Comparing Figure 5.11 with Figure 5.12 reveals important information about speed accuracy trade-off patterns with respect to learning. For the WireframeMono mode, subjects had more than a 50% error rate at the beginning of the experiment, which apparently caused them to focus on improving the accuracy aspect of the task at the expense of completion time performance. In the other three cases (SilkStereo, SilkMono, and WireframeStereo), subjects already had less than a 25% error rate and it appears that they were relatively satisfied with this level of accuracy, and thus decided to devote more effort to reducing their trial completion times.
The error magnitude data were not suitable for statistical analysis
as a function of each experimental phase, since very few errors
occurred for some of the phase and technique combinations.

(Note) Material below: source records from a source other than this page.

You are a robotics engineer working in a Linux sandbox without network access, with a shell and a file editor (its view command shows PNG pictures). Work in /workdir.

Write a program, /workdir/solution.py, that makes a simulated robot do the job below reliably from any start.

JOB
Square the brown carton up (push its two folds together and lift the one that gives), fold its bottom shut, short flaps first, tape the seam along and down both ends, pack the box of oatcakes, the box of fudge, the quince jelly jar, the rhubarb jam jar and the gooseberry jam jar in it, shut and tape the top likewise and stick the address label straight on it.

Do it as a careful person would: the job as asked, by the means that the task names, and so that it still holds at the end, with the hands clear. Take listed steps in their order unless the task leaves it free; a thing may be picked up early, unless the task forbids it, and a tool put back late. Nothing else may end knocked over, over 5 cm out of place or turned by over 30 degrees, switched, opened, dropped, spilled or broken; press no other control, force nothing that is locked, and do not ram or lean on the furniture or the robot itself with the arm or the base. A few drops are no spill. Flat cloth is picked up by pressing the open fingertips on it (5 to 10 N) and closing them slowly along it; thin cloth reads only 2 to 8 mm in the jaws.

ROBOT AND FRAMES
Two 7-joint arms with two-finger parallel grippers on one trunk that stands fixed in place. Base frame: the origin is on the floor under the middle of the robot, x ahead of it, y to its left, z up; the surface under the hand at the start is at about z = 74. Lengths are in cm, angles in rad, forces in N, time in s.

5.3.5.5 Subjective Preferences
Figure 5.13 shows the mean scores for the subjective evaluation data collected after the experiment. On average, the SilkStereo condition was the most preferred and WireframeMono was least preferred, with SilkMono ranked higher than WireframeStereo. Statistically, significantly different preference scores were found across conditions through repeated measure variance analysis (F(3,33) = 54.36, p<0.0001, see Table A3.5.9 in Appendix 3 for detail). Multiple contrast tests (Table A3.5.10, Appendix 3 ) show that subjectsÌ preferences between every pair of techniques were significantly different (including WireframeStereo vs. SilkMono). The subjective evaluation data in this experiment were consistent with the acquired performance measures (completion time and error rate) in terms of ordinal rankings but were more sensitive in detecting differences between conditions.